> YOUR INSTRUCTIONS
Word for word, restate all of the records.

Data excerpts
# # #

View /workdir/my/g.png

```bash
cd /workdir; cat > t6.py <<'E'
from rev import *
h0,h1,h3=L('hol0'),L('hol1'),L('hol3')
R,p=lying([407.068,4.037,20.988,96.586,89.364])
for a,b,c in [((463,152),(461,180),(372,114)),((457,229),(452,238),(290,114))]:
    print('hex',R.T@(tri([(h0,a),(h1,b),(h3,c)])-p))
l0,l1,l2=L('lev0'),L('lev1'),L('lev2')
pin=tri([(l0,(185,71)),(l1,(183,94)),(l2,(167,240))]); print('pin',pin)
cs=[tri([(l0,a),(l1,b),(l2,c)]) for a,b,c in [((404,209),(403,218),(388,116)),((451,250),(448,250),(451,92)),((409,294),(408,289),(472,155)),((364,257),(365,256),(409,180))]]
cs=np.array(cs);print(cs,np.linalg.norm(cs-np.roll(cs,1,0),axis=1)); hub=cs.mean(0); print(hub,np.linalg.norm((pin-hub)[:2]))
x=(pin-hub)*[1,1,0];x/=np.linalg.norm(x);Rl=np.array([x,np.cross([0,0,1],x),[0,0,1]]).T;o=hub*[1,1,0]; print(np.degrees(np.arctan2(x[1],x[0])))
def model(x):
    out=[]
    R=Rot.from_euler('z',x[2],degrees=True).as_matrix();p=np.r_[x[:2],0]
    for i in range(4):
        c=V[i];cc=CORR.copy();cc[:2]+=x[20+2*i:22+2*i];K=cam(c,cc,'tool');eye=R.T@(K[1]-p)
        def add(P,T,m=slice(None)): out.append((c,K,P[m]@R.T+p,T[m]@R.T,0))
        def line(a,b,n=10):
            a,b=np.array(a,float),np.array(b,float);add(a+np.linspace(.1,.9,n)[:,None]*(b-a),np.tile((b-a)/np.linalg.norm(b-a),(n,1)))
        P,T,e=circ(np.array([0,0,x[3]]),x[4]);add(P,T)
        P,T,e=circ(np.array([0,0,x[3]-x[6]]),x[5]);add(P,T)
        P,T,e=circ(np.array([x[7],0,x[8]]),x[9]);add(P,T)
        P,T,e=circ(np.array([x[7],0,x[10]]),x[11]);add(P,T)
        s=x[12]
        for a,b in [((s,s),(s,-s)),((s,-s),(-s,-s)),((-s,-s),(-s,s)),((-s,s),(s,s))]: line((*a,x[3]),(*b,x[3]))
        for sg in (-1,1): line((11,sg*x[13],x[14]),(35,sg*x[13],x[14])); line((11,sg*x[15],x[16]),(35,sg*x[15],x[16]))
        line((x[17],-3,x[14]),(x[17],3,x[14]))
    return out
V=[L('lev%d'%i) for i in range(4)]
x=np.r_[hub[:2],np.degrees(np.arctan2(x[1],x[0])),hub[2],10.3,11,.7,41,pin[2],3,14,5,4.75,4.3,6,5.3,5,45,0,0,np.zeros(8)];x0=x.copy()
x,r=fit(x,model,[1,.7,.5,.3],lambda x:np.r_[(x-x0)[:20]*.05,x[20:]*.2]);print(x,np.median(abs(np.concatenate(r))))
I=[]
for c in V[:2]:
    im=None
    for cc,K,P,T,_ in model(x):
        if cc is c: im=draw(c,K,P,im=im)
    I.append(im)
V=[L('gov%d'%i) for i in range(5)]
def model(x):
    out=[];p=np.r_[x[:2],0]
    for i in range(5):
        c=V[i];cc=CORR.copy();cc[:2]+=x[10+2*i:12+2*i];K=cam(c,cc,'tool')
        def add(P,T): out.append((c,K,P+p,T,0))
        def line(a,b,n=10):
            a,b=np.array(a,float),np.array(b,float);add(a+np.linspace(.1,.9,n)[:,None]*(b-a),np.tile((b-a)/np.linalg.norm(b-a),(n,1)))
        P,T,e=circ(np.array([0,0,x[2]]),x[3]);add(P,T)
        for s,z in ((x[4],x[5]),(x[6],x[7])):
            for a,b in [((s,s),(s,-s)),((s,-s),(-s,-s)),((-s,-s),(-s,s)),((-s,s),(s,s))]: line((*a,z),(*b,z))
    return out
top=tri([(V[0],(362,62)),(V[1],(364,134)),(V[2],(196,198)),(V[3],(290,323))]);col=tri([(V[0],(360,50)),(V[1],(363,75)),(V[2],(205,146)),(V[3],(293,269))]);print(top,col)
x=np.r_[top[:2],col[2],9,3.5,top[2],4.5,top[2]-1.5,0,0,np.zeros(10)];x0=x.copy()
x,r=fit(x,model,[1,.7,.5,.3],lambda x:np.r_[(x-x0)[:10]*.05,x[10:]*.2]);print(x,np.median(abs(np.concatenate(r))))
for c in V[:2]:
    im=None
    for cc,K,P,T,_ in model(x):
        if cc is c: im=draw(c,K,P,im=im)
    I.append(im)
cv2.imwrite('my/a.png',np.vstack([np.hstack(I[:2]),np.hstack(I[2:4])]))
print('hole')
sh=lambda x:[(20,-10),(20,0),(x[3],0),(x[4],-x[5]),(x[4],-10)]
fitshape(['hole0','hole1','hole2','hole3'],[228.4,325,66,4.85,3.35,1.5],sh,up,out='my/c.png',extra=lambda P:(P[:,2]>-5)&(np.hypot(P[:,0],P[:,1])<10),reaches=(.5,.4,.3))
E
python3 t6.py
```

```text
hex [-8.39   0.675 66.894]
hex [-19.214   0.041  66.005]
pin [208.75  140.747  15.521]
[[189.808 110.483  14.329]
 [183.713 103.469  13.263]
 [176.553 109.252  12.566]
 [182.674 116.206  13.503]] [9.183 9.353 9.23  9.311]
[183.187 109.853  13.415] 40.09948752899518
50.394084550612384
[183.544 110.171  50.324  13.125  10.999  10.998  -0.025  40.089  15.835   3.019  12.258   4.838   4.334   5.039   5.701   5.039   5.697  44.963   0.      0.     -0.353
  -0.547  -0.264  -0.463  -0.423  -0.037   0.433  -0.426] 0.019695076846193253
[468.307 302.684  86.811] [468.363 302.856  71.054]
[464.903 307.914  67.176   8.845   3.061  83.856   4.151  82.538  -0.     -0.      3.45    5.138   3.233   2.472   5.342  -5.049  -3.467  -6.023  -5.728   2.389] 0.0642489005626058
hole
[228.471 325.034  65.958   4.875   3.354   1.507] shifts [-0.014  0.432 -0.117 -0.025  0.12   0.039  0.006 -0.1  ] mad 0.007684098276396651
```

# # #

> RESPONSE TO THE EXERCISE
View /workdir/my/g.png

```bash
cd /workdir; cat > t6.py <<'E'
from rev import *
h0,h1,h3=L('hol0'),L('hol1'),L('hol3')
R,p=lying([407.068,4.037,20.988,96.586,89.364])
for a,b,c in [((463,152),(461,180),(372,114)),((457,229),(452,238),(290,114))]:
    print('hex',R.T@(tri([(h0,a),(h1,b),(h3,c)])-p))
l0,l1,l2=L('lev0'),L('lev1'),L('lev2')
pin=tri([(l0,(185,71)),(l1,(183,94)),(l2,(167,240))]); print('pin',pin)
cs=[tri([(l0,a),(l1,b),(l2,c)]) for a,b,c in [((404,209),(403,218),(388,116)),((451,250),(448,250),(451,92)),((409,294),(408,289),(472,155)),((364,257),(365,256),(409,180))]]
cs=np.array(cs);print(cs,np.linalg.norm(cs-np.roll(cs,1,0),axis=1)); hub=cs.mean(0); print(hub,np.linalg.norm((pin-hub)[:2]))
x=(pin-hub)*[1,1,0];x/=np.linalg.norm(x);Rl=np.array([x,np.cross([0,0,1],x),[0,0,1]]).T;o=hub*[1,1,0]; print(np.degrees(np.arctan2(x[1],x[0])))
def model(x):
    out=[]
    R=Rot.from_euler('z',x[2],degrees=True).as_matrix();p=np.r_[x[:2],0]
    for i in range(4):
        c=V[i];cc=CORR.copy();cc[:2]+=x[20+2*i:22+2*i];K=cam(c,cc,'tool');eye=R.T@(K[1]-p)
        def add(P,T,m=slice(None)): out.append((c,K,P[m]@R.T+p,T[m]@R.T,0))
        def line(a,b,n=10):
            a,b=np.array(a,float),np.array(b,float);add(a+np.linspace(.1,.9,n)[:,None]*(b-a),np.tile((b-a)/np.linalg.norm(b-a),(n,1)))
        P,T,e=circ(np.array([0,0,x[3]]),x[4]);add(P,T)
        P,T,e=circ(np.array([0,0,x[3]-x[6]]),x[5]);add(P,T)
        P,T,e=circ(np.array([x[7],0,x[8]]),x[9]);add(P,T)
        P,T,e=circ(np.array([x[7],0,x[10]]),x[11]);add(P,T)
        s=x[12]
        for a,b in [((s,s),(s,-s)),((s,-s),(-s,-s)),((-s,-s),(-s,s)),((-s,s),(s,s))]: line((*a,x[3]),(*b,x[3]))
        for sg in (-1,1): line((11,sg*x[13],x[14]),(35,sg*x[13],x[14])); line((11,sg*x[15],x[16]),(35,sg*x[15],x[16]))
        line((x[17],-3,x[14]),(x[17],3,x[14]))
    return out
V=[L('lev%d'%i) for i in range(4)]
x=np.r_[hub[:2],np.degrees(np.arctan2(x[1],x[0])),hub[2],10.3,11,.7,41,pin[2],3,14,5,4.75,4.3,6,5.3,5,45,0,0,np.zeros(8)];x0=x.copy()
x,r=fit(x,model,[1,.7,.5,.3],lambda x:np.r_[(x-x0)[:20]*.05,x[20:]*.2]);print(x,np.median(abs(np.concatenate(r))))
I=[]
for c in V[:2]:
    im=None
    for cc,K,P,T,_ in model(x):
        if cc is c: im=draw(c,K,P,im=im)
    I.append(im)
V=[L('gov%d'%i) for i in range(5)]
def model(x):
    out=[];p=np.r_[x[:2],0]
    for i in range(5):
        c=V[i];cc=CORR.copy();cc[:2]+=x[10+2*i:12+2*i];K=cam(c,cc,'tool')
        def add(P,T): out.append((c,K,P+p,T,0))
        def line(a,b,n=10):
            a,b=np.array(a,float),np.array(b,float);add(a+np.linspace(.1,.9,n)[:,None]*(b-a),np.tile((b-a)/np.linalg.norm(b-a),(n,1)))
        P,T,e=circ(np.array([0,0,x[2]]),x[3]);add(P,T)
        for s,z in ((x[4],x[5]),(x[6],x[7])):
            for a,b in [((s,s),(s,-s)),((s,-s),(-s,-s)),((-s,-s),(-s,s)),((-s,s),(s,s))]: line((*a,z),(*b,z))
    return out
top=tri([(V[0],(362,62)),(V[1],(364,134)),(V[2],(196,198)),(V[3],(290,323))]);col=tri([(V[0],(360,50)),(V[1],(363,75)),(V[2],(205,146)),(V[3],(293,269))]);print(top,col)
x=np.r_[top[:2],col[2],9,3.5,top[2],4.5,top[2]-1.5,0,0,np.zeros(10)];x0=x.copy()
x,r=fit(x,model,[1,.7,.5,.3],lambda x:np.r_[(x-x0)[:10]*.05,x[10:]*.2]);print(x,np.median(abs(np.concatenate(r))))
for c in V[:2]:
    im=None
    for cc,K,P,T,_ in model(x):
        if cc is c: im=draw(c,K,P,im=im)
    I.append(im)
cv2.imwrite('my/a.png',np.vstack([np.hstack(I[:2]),np.hstack(I[2:4])]))
print('hole')
sh=lambda x:[(20,-10),(20,0),(x[3],0),(x[4],-x[5]),(x[4],-10)]
fitshape(['hole0','hole1','hole2','hole3'],[228.4,325,66,4.85,3.35,1.5],sh,up,out='my/c.png',extra=lambda P:(P[:,2]>-5)&(np.hypot(P[:,0],P[:,1])<10),reaches=(.5,.4,.3))
E
python3 t6.py
```

```text
hex [-8.39   0.675 66.894]
hex [-19.214   0.041  66.005]
pin [208.75  140.747  15.521]
[[189.808 110.483  14.329]
 [183.713 103.469  13.263]
 [176.553 109.252  12.566]
 [182.674 116.206  13.503]] [9.183 9.353 9.23  9.311]
[183.187 109.853  13.415] 40.09948752899518
50.394084550612384
[183.544 110.171  50.324  13.125  10.999  10.998  -0.025  40.089  15.835   3.019  12.258   4.838   4.334   5.039   5.701   5.039   5.697  44.963   0.      0.     -0.353
  -0.547  -0.264  -0.463  -0.423  -0.037   0.433  -0.426] 0.019695076846193253
[468.307 302.684  86.811] [468.363 302.856  71.054]
[464.903 307.914  67.176   8.845   3.061  83.856   4.151  82.538  -0.     -0.      3.45    5.138   3.233   2.472   5.342  -5.049  -3.467  -6.023  -5.728   2.389] 0.0642489005626058
hole
[228.471 325.034  65.958   4.875   3.354   1.507] shifts [-0.014  0.432 -0.117 -0.025  0.12   0.039  0.006 -0.1  ] mad 0.007684098276396651
```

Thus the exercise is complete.